(Photo by Jessica Peralta)
Home haunters create a (friendly) nightmare on your street.
They scare because they care. They are the home haunters. That is, regular folks in regular neighborhoods who build spooky mazes for Halloween in the yards of their regular suburban homes. Home haunts are often family run, family friendly and free, or at least they ask for a small donation to a charity.
For the people who seek them out, it can be a friendly, cost-effective way to enhance the Halloween season.
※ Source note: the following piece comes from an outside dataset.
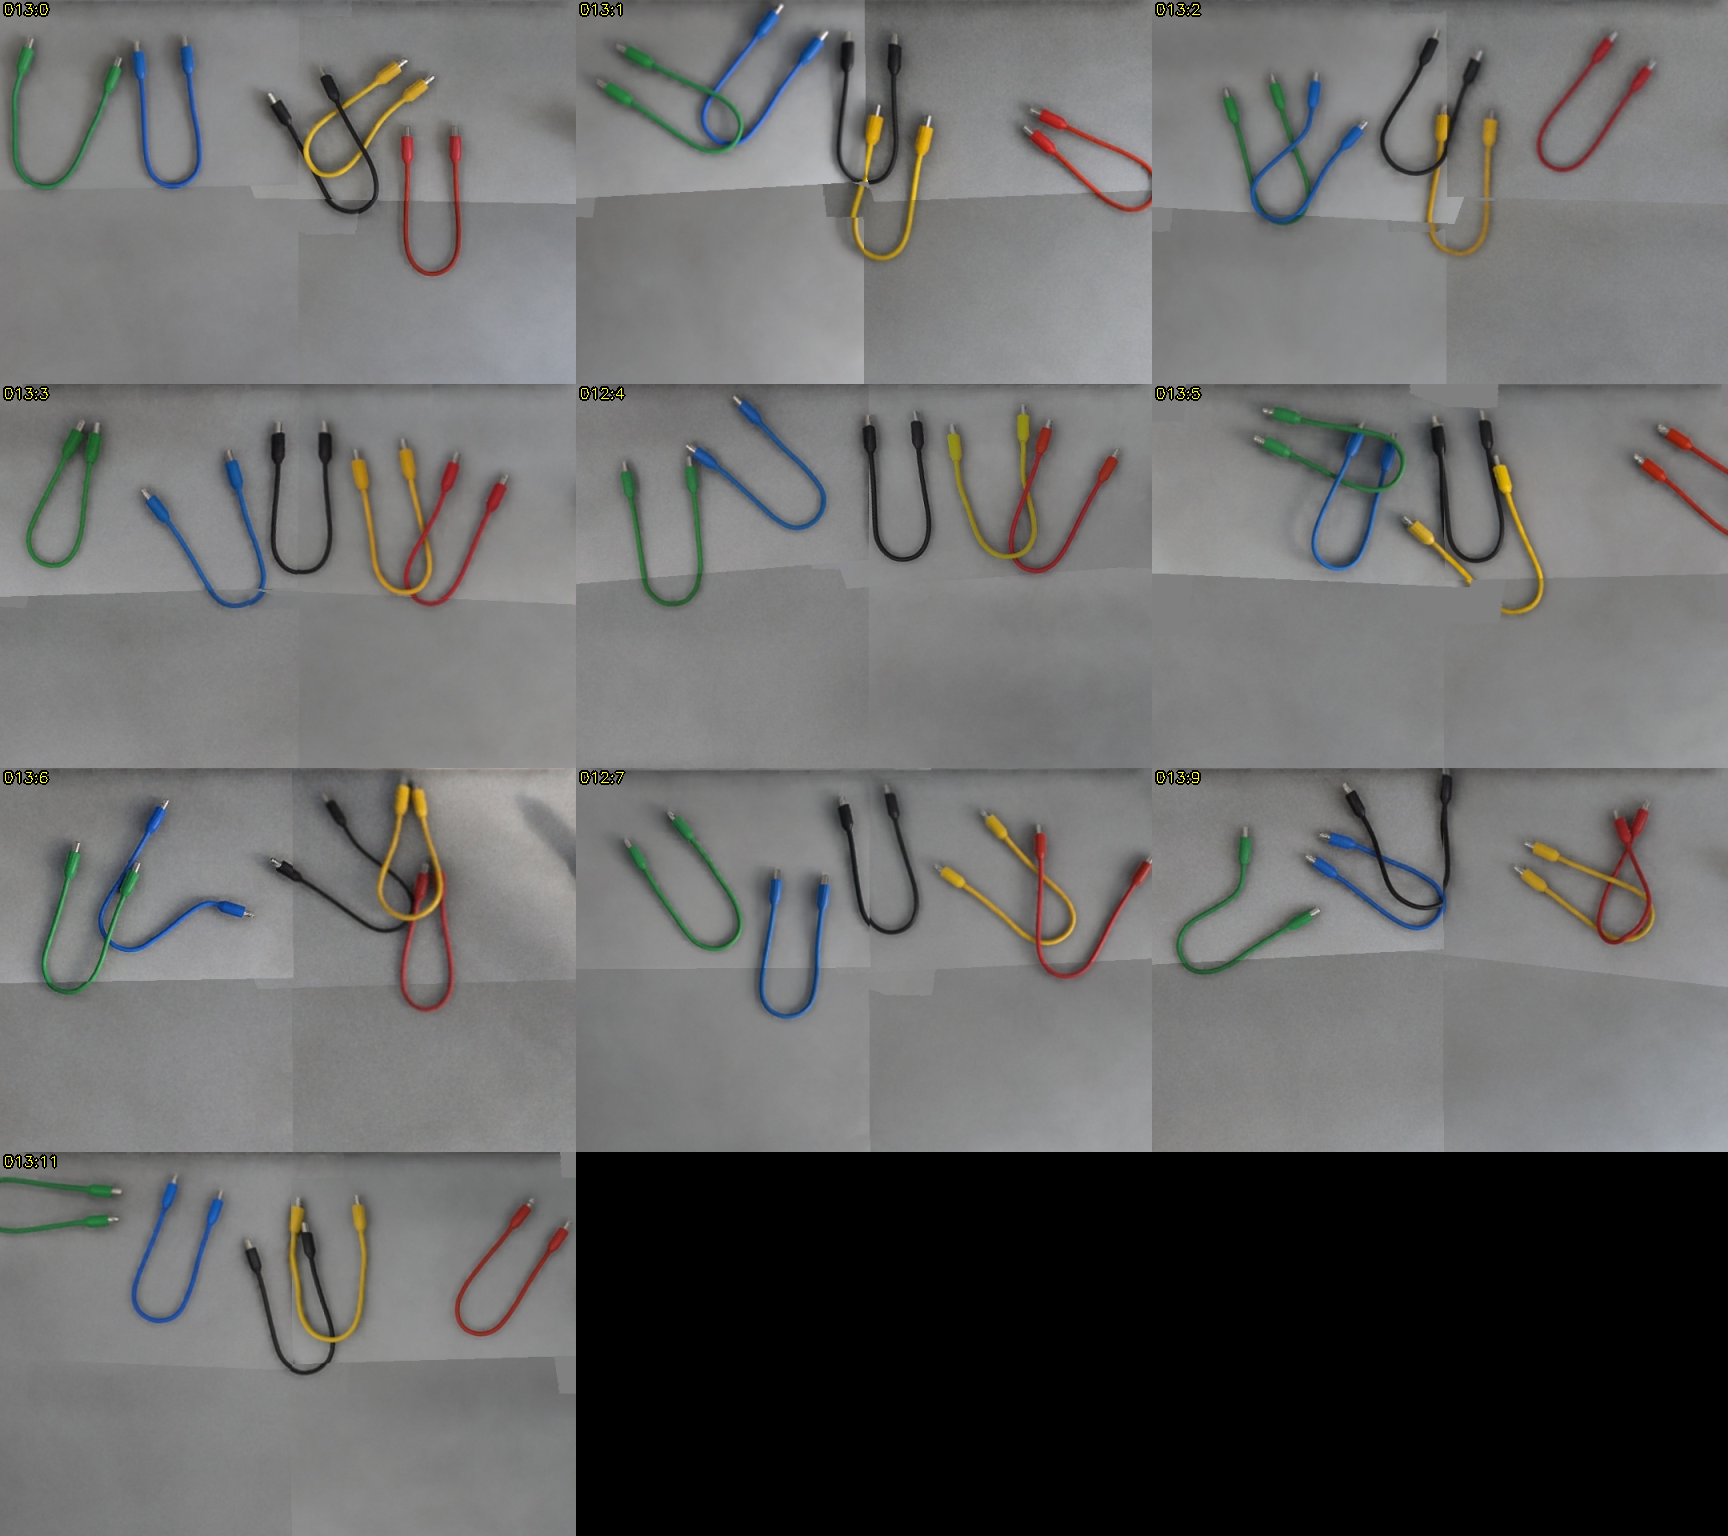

And for a lot of haunters, it starts as something personal.
“I have always had a penchant for the dark and weird,” says Liam Ferris, owner and operator of the Ferris Haunt in Garden Grove, alongside his young son, Oliver. “I actually have no idea where it came from, but I’ve always been that way. I started as a home haunter back in the late ’80s at my mom’s house. Our neighbor was a set painter for the movie studios, so not only did he have great skill for designing and painting sets, he had access to all kinds of amazing movie props. He let me use his black lights, props and whatever he had laying around.”
Teacher Christina Lopez runs Deadly Diana’s Place in Fullerton, a long-running home haunt popular with her young students.
“My obsession with everything Halloween started as a young child,” Lopez says. “My mother loved Halloween and would create a great Beelzebub costume for me each year. My husband and I started haunting out the front yard. It has grown to now include our front yard, garage, side of our house and backyard.”
Irvine’s Kim Home Haunt, now in its sixth year, was created for family togetherness.
“As my kids got older, they started growing out of the trick-or-treat phase, and just disappeared with friends, leaving an empty house,” says Tony Kim. “My wife and daughter started a modest haunted [house] and found not only our kids, but all of their friends wanted to be involved. Every year it has grown and become a neighborhood tradition. Dozens of teens volunteer to scare, greet and help with logistics. As a family, it has become our biggest event of the year and we have many fond — and scary — memories.”
Home haunts can take a lot of work to pull off year in and year out, however, once most haunters start their own event, it can become an obsession.
“It is always on your mind,” Lopez says. “We see trash on the side of the road and think what kind of creep prop can I make out of that? I have created a guillotine, cages, trap doors, creepy trees, body parts, jump scare boxes and many other items from discarded junk. This year, Deadly Diana’s haunted manor is filled with antique furniture I found in the trash.”
The haunters say their haunts wouldn’t work without family teamwork and neighborhood support. But to create family-friendly events also takes balance.
“While scaring people is incredibly fun, it’s not the whole point of our haunt,” Ferris says. “I want our haunt to be fun for everyone. I try and design the haunt so that anyone, even really small kids, can go through.”
Kim says, “The first couple of years, we managed the scare levels, but to be honest, we just scare at 100 percent now. It’s not the kids that are scared, but the moms.”
Lopez jokes, “It takes thought how to scare people in the direction you need them to run.”